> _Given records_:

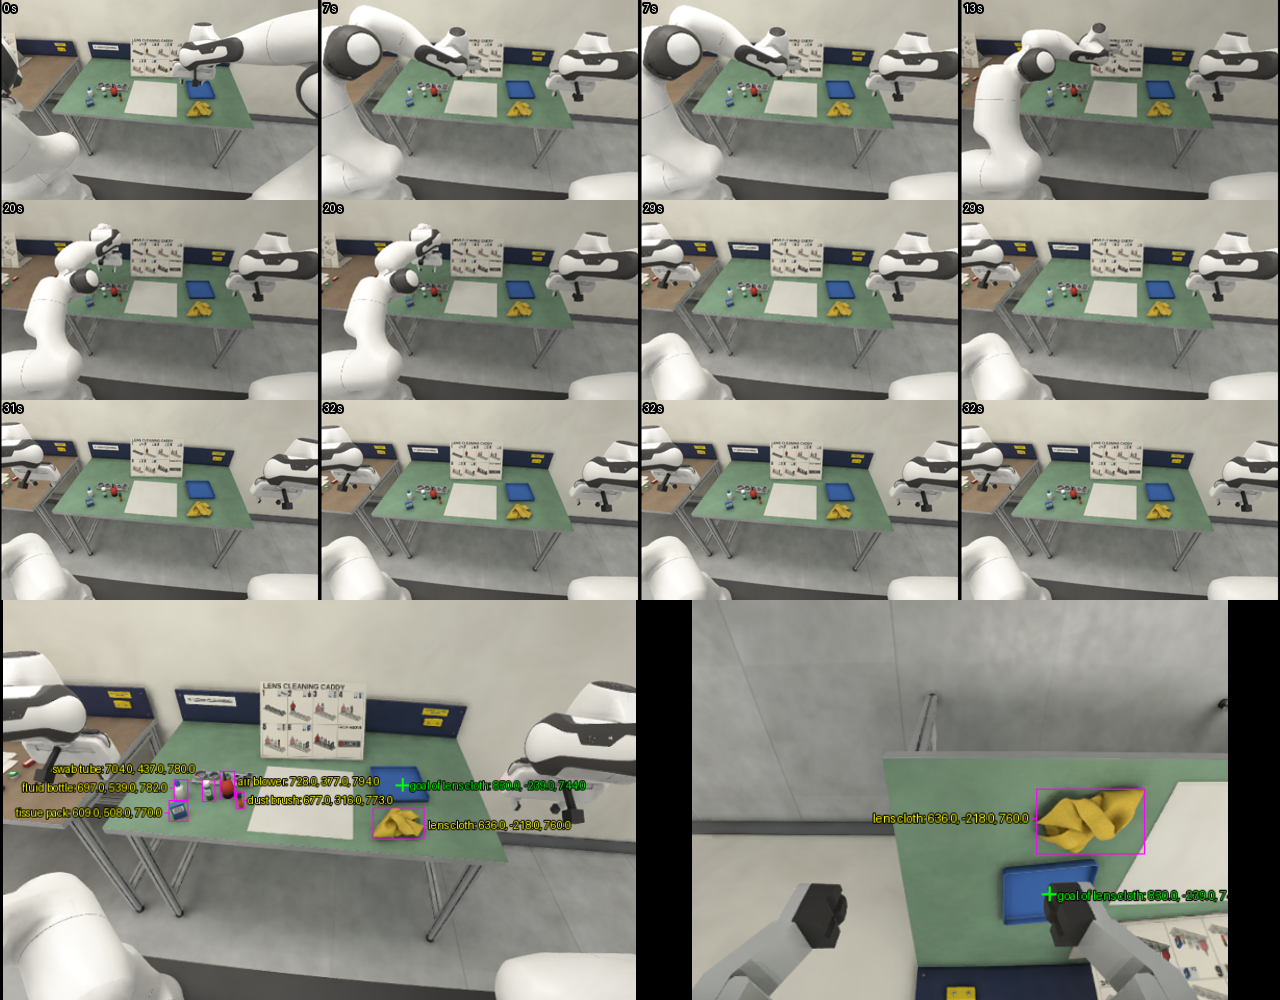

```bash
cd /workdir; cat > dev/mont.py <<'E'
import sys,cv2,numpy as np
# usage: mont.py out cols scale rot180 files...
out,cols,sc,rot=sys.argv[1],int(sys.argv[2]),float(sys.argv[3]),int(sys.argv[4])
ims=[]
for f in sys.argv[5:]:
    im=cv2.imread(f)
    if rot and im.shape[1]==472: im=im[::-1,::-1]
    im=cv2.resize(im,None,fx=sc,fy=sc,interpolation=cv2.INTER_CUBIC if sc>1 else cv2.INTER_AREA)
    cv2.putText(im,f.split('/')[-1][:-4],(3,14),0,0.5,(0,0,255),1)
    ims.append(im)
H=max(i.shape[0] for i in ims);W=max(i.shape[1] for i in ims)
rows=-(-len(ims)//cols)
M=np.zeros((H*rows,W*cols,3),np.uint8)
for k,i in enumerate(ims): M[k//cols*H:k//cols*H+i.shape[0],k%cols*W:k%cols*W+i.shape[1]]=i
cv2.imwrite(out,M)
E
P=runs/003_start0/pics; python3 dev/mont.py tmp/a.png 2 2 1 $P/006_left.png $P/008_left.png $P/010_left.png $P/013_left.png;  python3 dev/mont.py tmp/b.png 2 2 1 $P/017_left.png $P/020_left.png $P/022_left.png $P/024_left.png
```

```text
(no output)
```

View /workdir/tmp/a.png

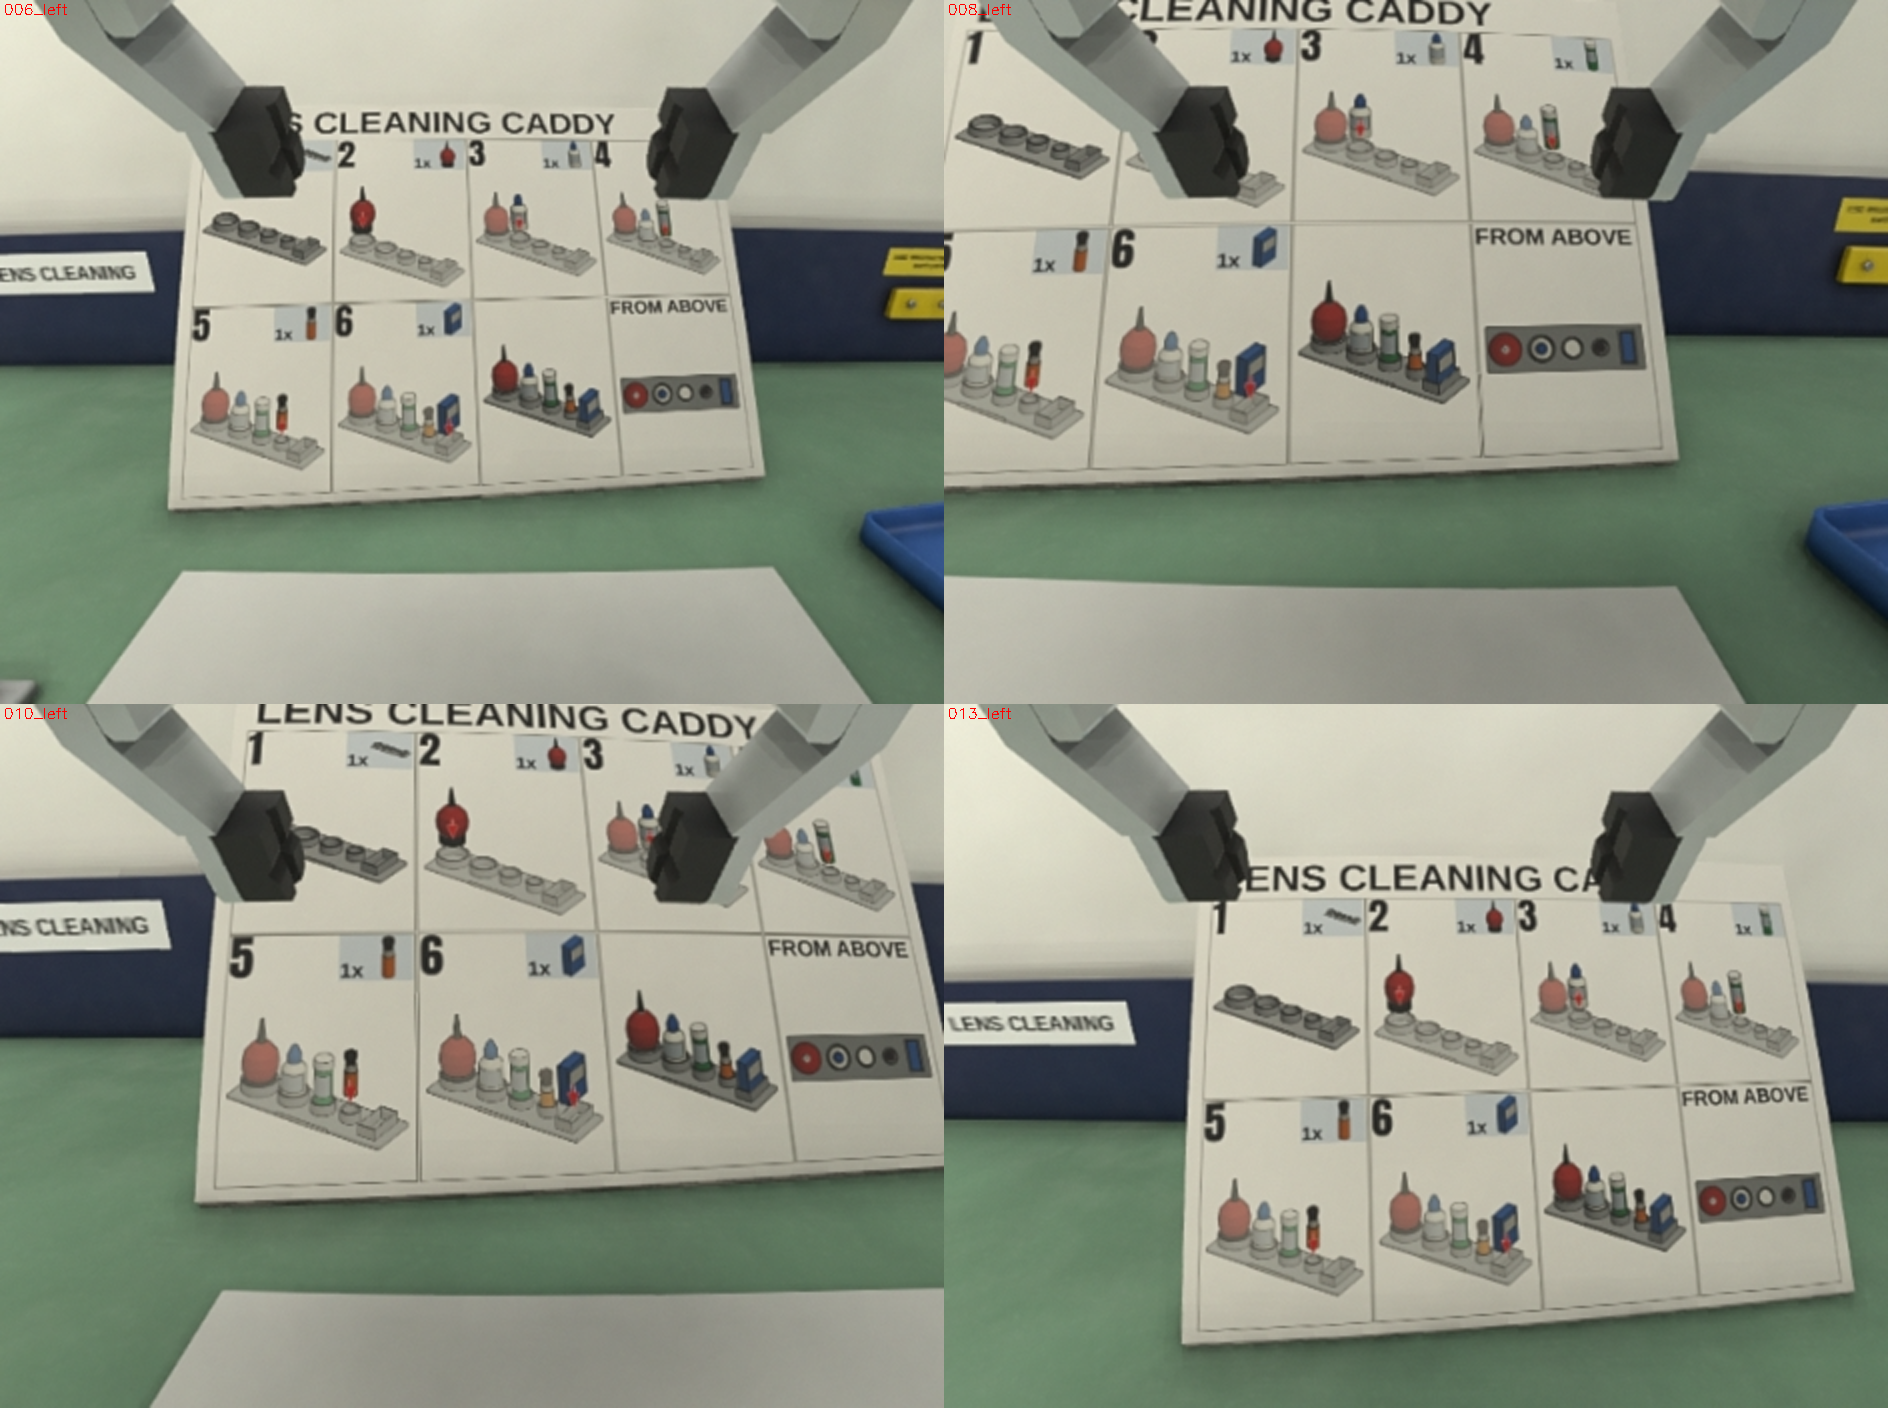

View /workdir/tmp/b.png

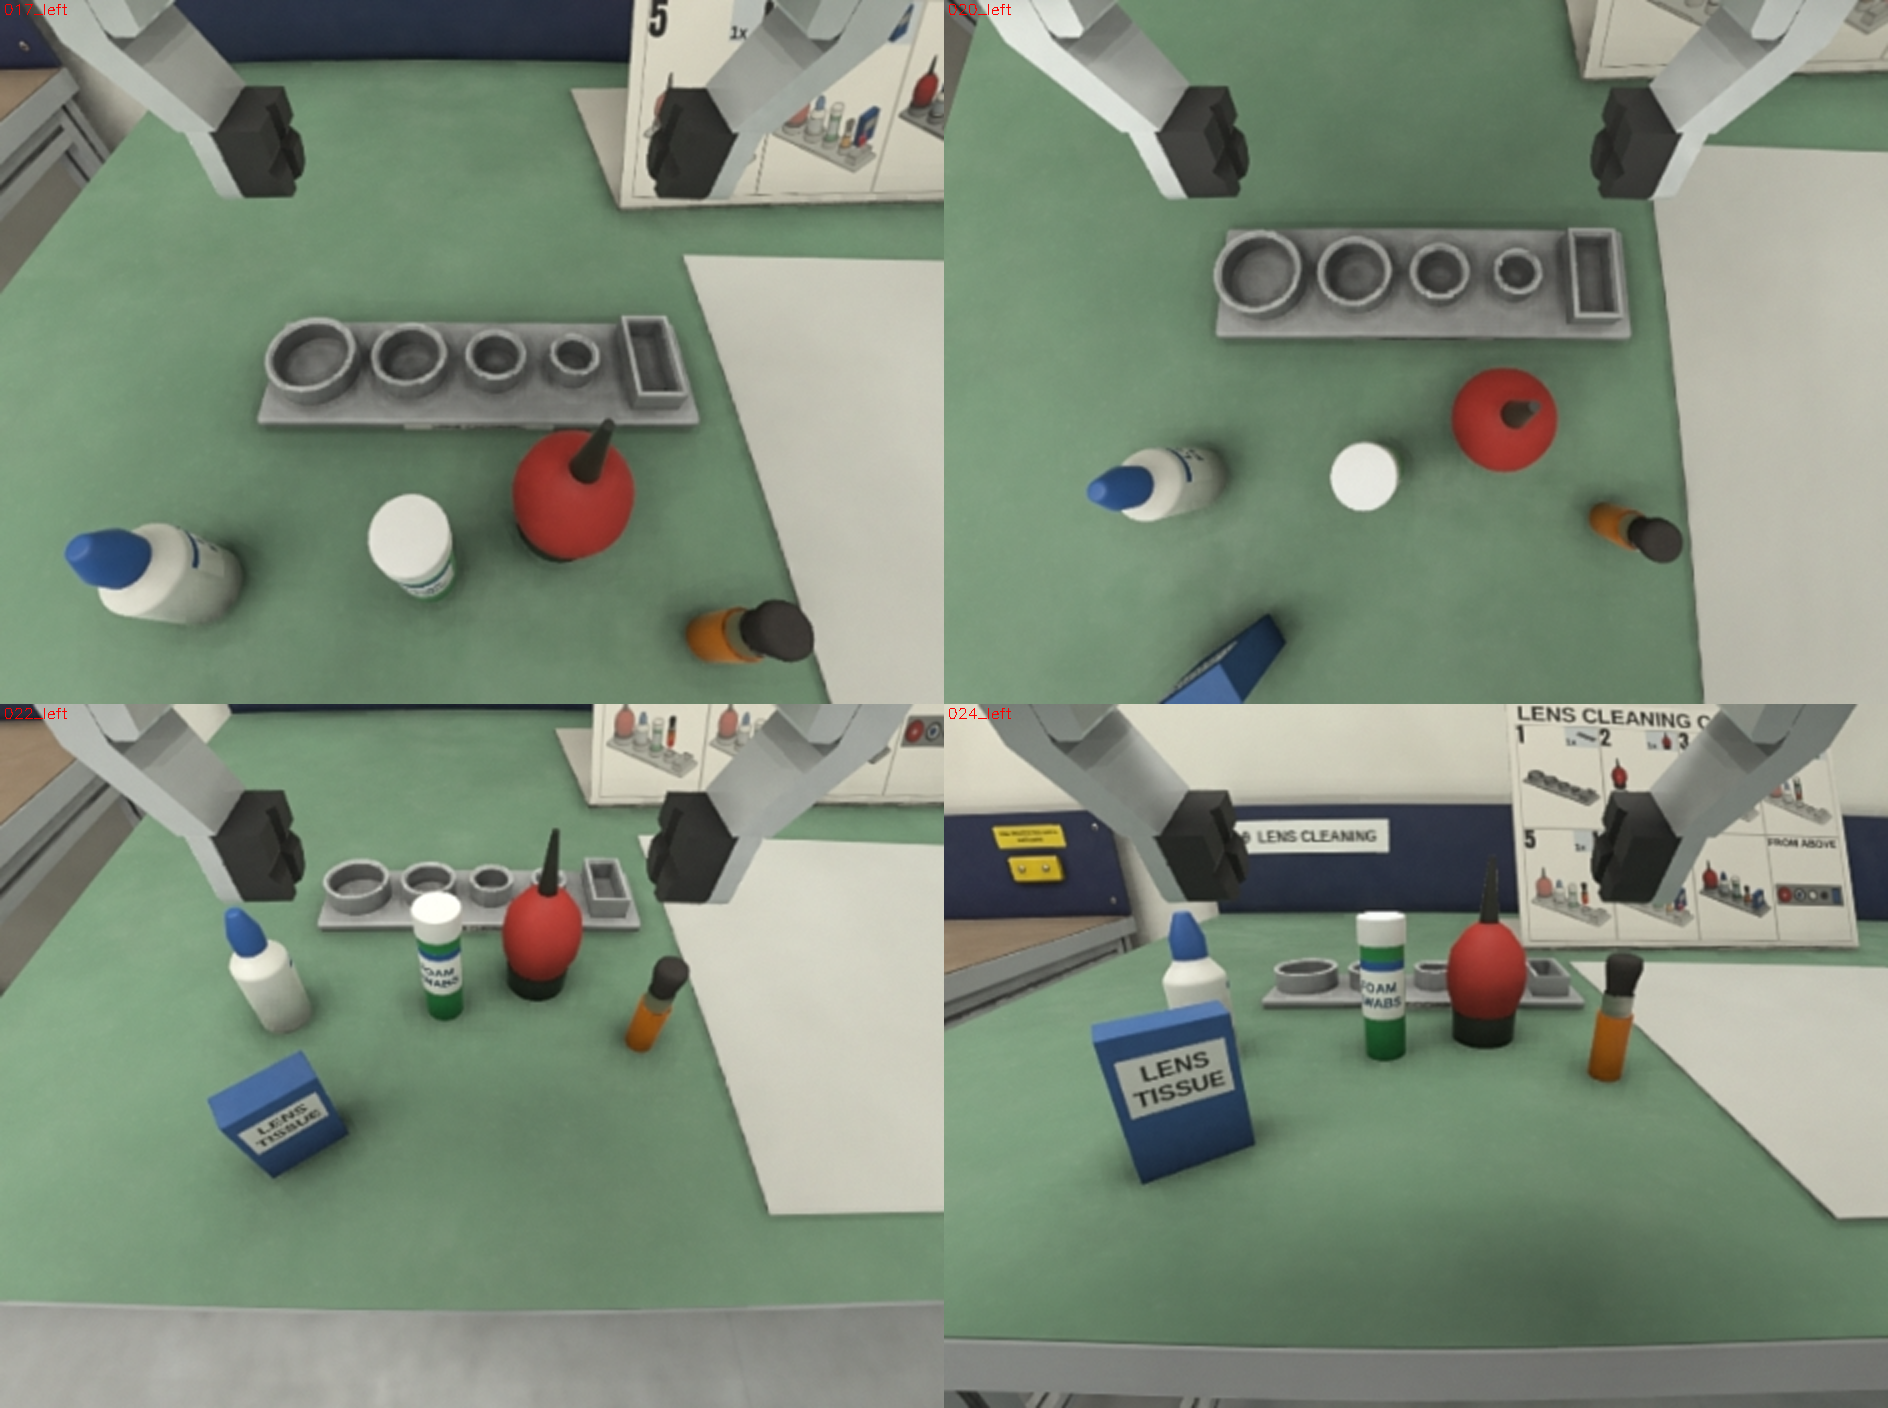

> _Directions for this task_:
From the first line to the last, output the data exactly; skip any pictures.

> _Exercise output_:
```bash
cd /workdir; cat > dev/mont.py <<'E'
import sys,cv2,numpy as np
# usage: mont.py out cols scale rot180 files...
out,cols,sc,rot=sys.argv[1],int(sys.argv[2]),float(sys.argv[3]),int(sys.argv[4])
ims=[]
for f in sys.argv[5:]:
    im=cv2.imread(f)
    if rot and im.shape[1]==472: im=im[::-1,::-1]
    im=cv2.resize(im,None,fx=sc,fy=sc,interpolation=cv2.INTER_CUBIC if sc>1 else cv2.INTER_AREA)
    cv2.putText(im,f.split('/')[-1][:-4],(3,14),0,0.5,(0,0,255),1)
    ims.append(im)
H=max(i.shape[0] for i in ims);W=max(i.shape[1] for i in ims)
rows=-(-len(ims)//cols)
M=np.zeros((H*rows,W*cols,3),np.uint8)
for k,i in enumerate(ims): M[k//cols*H:k//cols*H+i.shape[0],k%cols*W:k%cols*W+i.shape[1]]=i
cv2.imwrite(out,M)
E
P=runs/003_start0/pics; python3 dev/mont.py tmp/a.png 2 2 1 $P/006_left.png $P/008_left.png $P/010_left.png $P/013_left.png;  python3 dev/mont.py tmp/b.png 2 2 1 $P/017_left.png $P/020_left.png $P/022_left.png $P/024_left.png
```

```text
(no output)
```

View /workdir/tmp/a.png


View /workdir/tmp/b.png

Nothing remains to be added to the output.